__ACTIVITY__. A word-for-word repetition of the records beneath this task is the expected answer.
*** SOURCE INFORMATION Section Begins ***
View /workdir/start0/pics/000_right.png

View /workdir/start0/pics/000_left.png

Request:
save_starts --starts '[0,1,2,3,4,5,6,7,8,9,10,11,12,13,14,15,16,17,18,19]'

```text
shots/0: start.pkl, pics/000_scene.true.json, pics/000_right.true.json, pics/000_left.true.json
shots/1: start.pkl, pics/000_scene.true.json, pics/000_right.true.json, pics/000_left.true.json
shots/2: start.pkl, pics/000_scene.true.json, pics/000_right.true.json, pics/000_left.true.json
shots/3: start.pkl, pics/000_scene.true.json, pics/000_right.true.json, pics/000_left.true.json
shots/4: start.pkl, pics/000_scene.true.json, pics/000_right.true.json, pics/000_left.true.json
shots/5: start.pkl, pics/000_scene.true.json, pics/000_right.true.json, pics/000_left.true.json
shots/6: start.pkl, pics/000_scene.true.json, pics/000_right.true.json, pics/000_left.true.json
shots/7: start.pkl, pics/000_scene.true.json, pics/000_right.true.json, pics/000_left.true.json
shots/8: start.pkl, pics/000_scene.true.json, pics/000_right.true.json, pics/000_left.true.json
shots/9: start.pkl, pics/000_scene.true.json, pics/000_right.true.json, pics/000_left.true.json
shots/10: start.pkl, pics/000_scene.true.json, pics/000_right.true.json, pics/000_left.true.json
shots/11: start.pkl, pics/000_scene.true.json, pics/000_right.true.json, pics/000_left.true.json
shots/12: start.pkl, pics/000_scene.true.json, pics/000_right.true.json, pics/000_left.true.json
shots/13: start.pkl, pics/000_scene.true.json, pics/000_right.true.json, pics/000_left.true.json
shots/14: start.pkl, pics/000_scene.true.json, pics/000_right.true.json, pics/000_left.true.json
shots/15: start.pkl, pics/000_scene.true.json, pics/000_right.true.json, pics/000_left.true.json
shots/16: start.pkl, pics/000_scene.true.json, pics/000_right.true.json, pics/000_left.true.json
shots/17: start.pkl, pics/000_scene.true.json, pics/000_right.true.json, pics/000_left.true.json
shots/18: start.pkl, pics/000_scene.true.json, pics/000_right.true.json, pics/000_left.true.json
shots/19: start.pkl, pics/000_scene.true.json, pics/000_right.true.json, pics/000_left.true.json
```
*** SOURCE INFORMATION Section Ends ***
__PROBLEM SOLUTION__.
View /workdir/start0/pics/000_right.png

View /workdir/start0/pics/000_left.png

Request:
save_starts --starts '[0,1,2,3,4,5,6,7,8,9,10,11,12,13,14,15,16,17,18,19]'

```text
shots/0: start.pkl, pics/000_scene.true.json, pics/000_right.true.json, pics/000_left.true.json
shots/1: start.pkl, pics/000_scene.true.json, pics/000_right.true.json, pics/000_left.true.json
shots/2: start.pkl, pics/000_scene.true.json, pics/000_right.true.json, pics/000_left.true.json
shots/3: start.pkl, pics/000_scene.true.json, pics/000_right.true.json, pics/000_left.true.json
shots/4: start.pkl, pics/000_scene.true.json, pics/000_right.true.json, pics/000_left.true.json
shots/5: start.pkl, pics/000_scene.true.json, pics/000_right.true.json, pics/000_left.true.json
shots/6: start.pkl, pics/000_scene.true.json, pics/000_right.true.json, pics/000_left.true.json
shots/7: start.pkl, pics/000_scene.true.json, pics/000_right.true.json, pics/000_left.true.json
shots/8: start.pkl, pics/000_scene.true.json, pics/000_right.true.json, pics/000_left.true.json
shots/9: start.pkl, pics/000_scene.true.json, pics/000_right.true.json, pics/000_left.true.json
shots/10: start.pkl, pics/000_scene.true.json, pics/000_right.true.json, pics/000_left.true.json
shots/11: start.pkl, pics/000_scene.true.json, pics/000_right.true.json, pics/000_left.true.json
shots/12: start.pkl, pics/000_scene.true.json, pics/000_right.true.json, pics/000_left.true.json
shots/13: start.pkl, pics/000_scene.true.json, pics/000_right.true.json, pics/000_left.true.json
shots/14: start.pkl, pics/000_scene.true.json, pics/000_right.true.json, pics/000_left.true.json
shots/15: start.pkl, pics/000_scene.true.json, pics/000_right.true.json, pics/000_left.true.json
shots/16: start.pkl, pics/000_scene.true.json, pics/000_right.true.json, pics/000_left.true.json
shots/17: start.pkl, pics/000_scene.true.json, pics/000_right.true.json, pics/000_left.true.json
shots/18: start.pkl, pics/000_scene.true.json, pics/000_right.true.json, pics/000_left.true.json
shots/19: start.pkl, pics/000_scene.true.json, pics/000_right.true.json, pics/000_left.true.json
```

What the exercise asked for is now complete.